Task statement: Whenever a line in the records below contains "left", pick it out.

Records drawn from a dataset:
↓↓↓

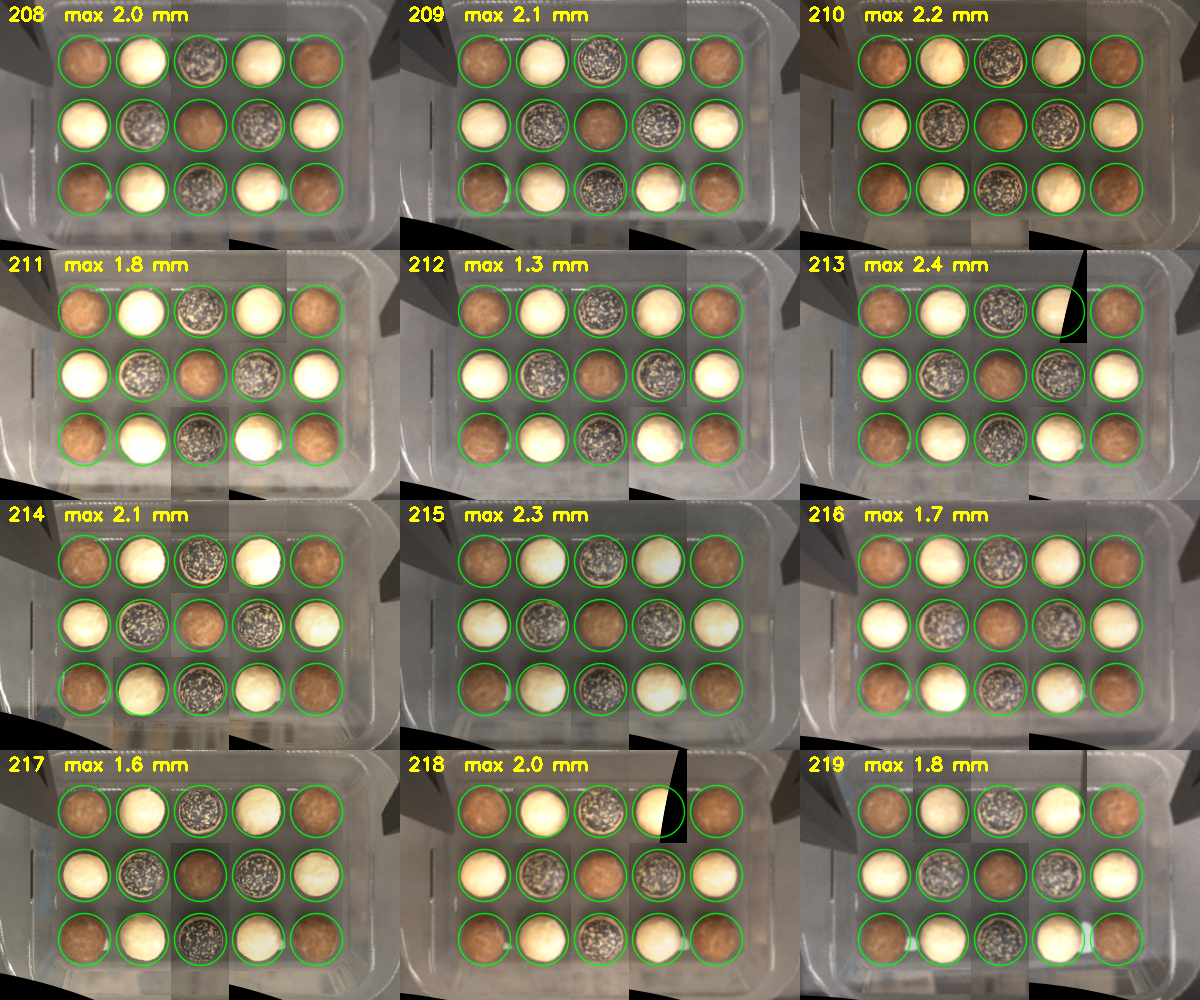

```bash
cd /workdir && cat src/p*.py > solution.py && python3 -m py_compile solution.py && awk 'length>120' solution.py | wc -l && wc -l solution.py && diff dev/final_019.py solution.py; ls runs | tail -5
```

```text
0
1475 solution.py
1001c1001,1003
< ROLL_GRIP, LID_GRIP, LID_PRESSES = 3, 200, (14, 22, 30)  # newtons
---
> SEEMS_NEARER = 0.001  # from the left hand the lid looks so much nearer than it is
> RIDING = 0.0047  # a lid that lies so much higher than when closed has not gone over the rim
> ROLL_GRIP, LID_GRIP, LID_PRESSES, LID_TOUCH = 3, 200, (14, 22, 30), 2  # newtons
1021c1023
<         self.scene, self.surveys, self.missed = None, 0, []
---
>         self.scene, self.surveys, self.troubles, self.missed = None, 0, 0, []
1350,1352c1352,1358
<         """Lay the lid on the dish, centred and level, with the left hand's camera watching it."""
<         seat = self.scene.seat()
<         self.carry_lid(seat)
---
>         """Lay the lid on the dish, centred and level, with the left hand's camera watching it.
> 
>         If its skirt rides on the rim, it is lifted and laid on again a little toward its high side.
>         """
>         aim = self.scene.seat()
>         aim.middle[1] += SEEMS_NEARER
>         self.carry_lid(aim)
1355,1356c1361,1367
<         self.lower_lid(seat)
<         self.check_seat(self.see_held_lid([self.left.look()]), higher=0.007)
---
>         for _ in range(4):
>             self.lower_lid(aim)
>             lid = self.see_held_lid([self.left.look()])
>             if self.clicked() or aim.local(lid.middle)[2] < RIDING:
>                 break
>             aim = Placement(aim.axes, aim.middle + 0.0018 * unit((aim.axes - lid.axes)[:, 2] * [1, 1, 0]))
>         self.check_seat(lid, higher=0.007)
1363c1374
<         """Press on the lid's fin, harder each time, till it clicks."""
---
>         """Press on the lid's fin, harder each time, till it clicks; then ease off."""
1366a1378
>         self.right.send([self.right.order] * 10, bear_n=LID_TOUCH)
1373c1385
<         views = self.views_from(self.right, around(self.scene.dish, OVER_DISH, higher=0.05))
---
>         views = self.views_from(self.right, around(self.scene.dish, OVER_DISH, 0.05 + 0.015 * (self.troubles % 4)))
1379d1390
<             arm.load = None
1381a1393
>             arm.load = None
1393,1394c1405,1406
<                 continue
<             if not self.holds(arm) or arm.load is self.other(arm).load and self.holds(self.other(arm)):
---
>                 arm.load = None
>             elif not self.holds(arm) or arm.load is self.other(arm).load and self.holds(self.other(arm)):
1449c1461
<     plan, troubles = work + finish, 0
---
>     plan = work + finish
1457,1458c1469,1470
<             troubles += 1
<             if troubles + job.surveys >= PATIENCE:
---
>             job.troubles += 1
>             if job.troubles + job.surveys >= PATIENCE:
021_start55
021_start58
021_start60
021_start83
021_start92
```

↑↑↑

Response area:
> SEEMS_NEARER = 0.001  # from the left hand the lid looks so much nearer than it is
<         """Lay the lid on the dish, centred and level, with the left hand's camera watching it."""
>         """Lay the lid on the dish, centred and level, with the left hand's camera watching it.
<         self.check_seat(self.see_held_lid([self.left.look()]), higher=0.007)
>             lid = self.see_held_lid([self.left.look()])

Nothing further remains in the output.